使信 2023年12月24日  「天には栄光、地には平和」  ルカ2:1-20

 おはようございます。クリスマスおめでとうございます・・・けれども、わたしたちは、今、クリスマスおめでとうございます、と無邪気に言ってしまってよいのかどうか、ためらっているのではないでしょうか。しかし、それでは、はんたいに、クリスマスおめでとうございます、と言うのをまったく止めてしまってもいいのか、というためらいもあります。
 さいきん、ある牧師さんがこんなことを言っていました。人がひとりなくなるだけでも、多くの人びとが深い悲しみに陥る。ひとりの人の死んだ悲しみは限りなく深い。戦場で何千人、何万人の人びとが殺されるのなら、この限りなく深い悲しみは、さらに、何千倍、何万倍になる。
 二千年前、今は戦場となっているパレスチナで生まれたイエス・キリストはこれを見て何とおっしゃるだろうか。わたしたちは、クリスマスを笑って祝うことができるだろうか。けれども、たとえば日本の小さな教会、馬小屋の飼い葉おけのような、まぶねのような教会で、わたしたちがこうしてささやかにクリスマスを祝うことを、イエス・キリストはお咎めになるだろうか。いかがでしょうか。
 最近のニュースで、生まれつきの難病を抱えたお子さんが多くの人びとの何億円もの募金に支えられて外国で莫大な費用の掛かる手術を受けてこれからも生きることができることになったと報じていました。
 ひとつのいのちはこうやって一所懸命に守られます。けれども、戦争となれば、それと同じ何万人もの上に爆弾がいとも簡単につぎつぎに落とされます。それは、多くの人びとの何億円もの善意で守られた命が戦争だと言う理由でいとも簡単に奪われるのと同じではないでしょうか。
 戦争、あるいは、災害、あるいは、わたしたち個人に起こる仕事や家族に関わる問題、病気。このような苦しみに満ちた世の中で、わたしたちはクリスマスを祝うことができるでしょうか。それでも、クリスマスを祝うとしたら、それは、どんな意味で祝うのでしょうか。
 第二次世界大戦が終わり、平和が訪れました。1960年生まれのわたしも、小学校中学校時代は、今は平和な世の中だ、と教えられ、育ちました。けれども、じつはそうではありませんでした。

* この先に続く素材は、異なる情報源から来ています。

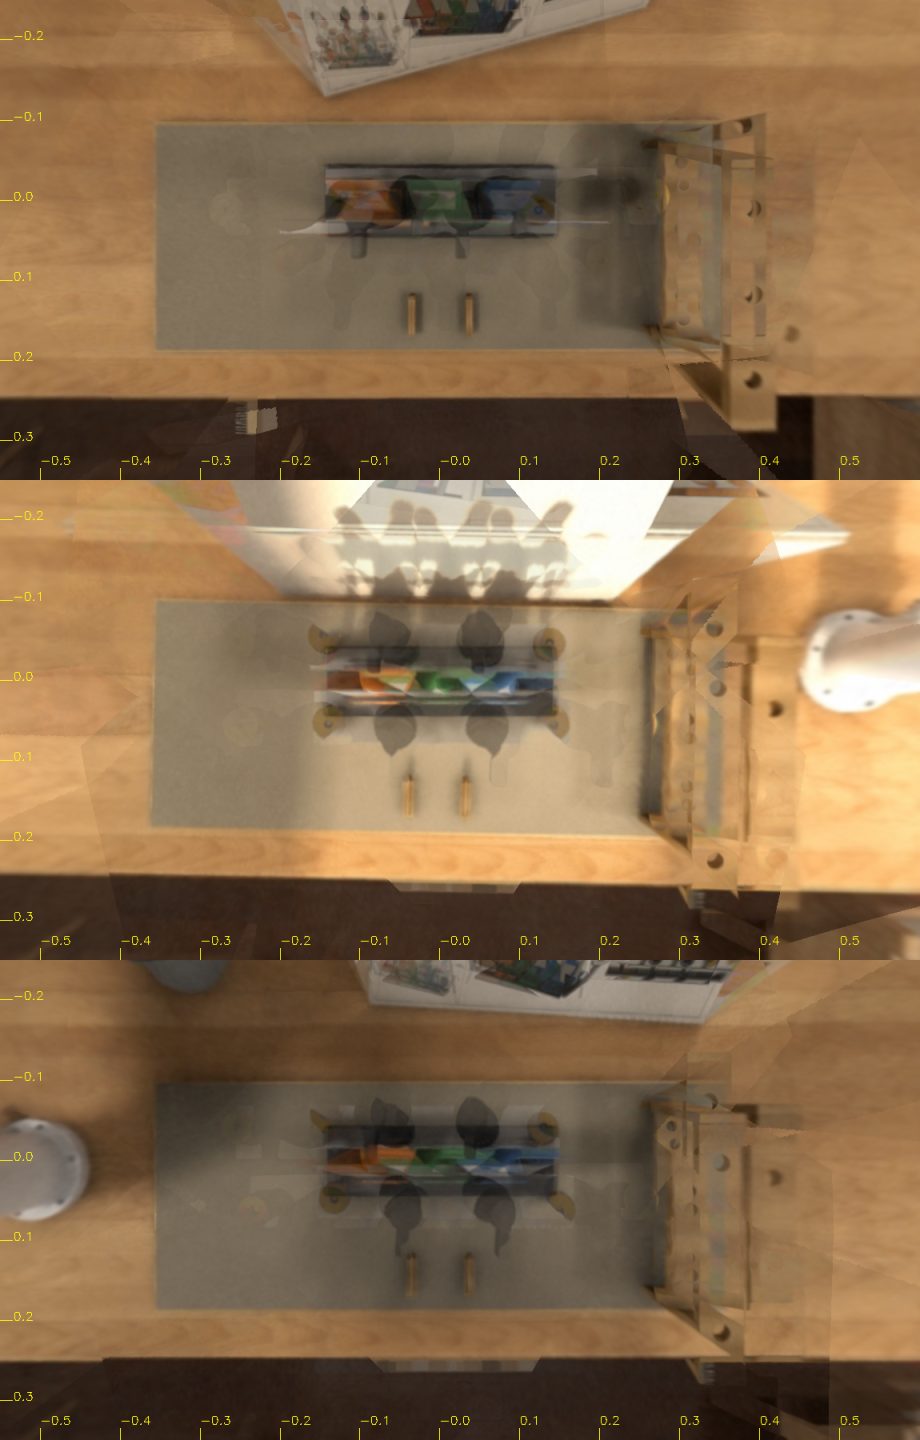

 戦後の平和と呼ばれるものは、じつは、長くは続いていませんでした。平和憲法ができ、武力と戦争を放棄した憲法9条ができました。しかし、日本は朝鮮戦争の特需で利益を上げそれを経済復興の足場にしましたし、ベトナムの人びとを爆撃する米軍の基地を日本は提供してきました。沖縄には軍事基地が集中し、戦闘機が小学校の上に墜落し子どもたちのいのちを奪いました。さらには、アメリカ兵による殺人、暴力が何件も続きました。
 また、大地震がつぎつぎに起こり何万人もの人びとがなくなりました。原子力発電所が大事故を起こし、放射性物質の影響が広い地域に拡散しました。ウクライナ、パレスチナが戦場となりました。戦争は終わることなく続いています。
 わたしたちの世界の現状は絶望的としか言いようがありません。この世界の有力者、政治家、権力者には絶望してしまいます。いや、わたしたち自身、人間というものに、絶望してしまいます。この絶望の中で、わたしたちは、クリスマスのメッセージをどのように受け取ったらよいのでしょうか。
 今日の聖書を振り返ってみましょう。ルカによる福音書2章1節です。2:1 そのころ、皇帝アウグストゥスから全領土の住民に、登録をせよとの勅令が出た。2:2 これは、キリニウスがシリア州の総督であったときに行われた最初の住民登録である。
 ローマ皇帝アウグストゥスの名前が挙げられています。ローマ皇帝は、二千年前の新約聖書の世界の最大の権力者であり有力者であり為政者です。この皇帝が勅令を出します。いやおうなしの命令です。住民に登録をせよ、そのために出身地に移動せよ、と強制するのです。住民登録は、支配者が民衆から税金をとりたてるためのものでありましょう。ローマの場合はどうかはわかりませんが、為政者による住民登録は、ある場合は、支配者が民衆を徴兵するためのものでありましょう。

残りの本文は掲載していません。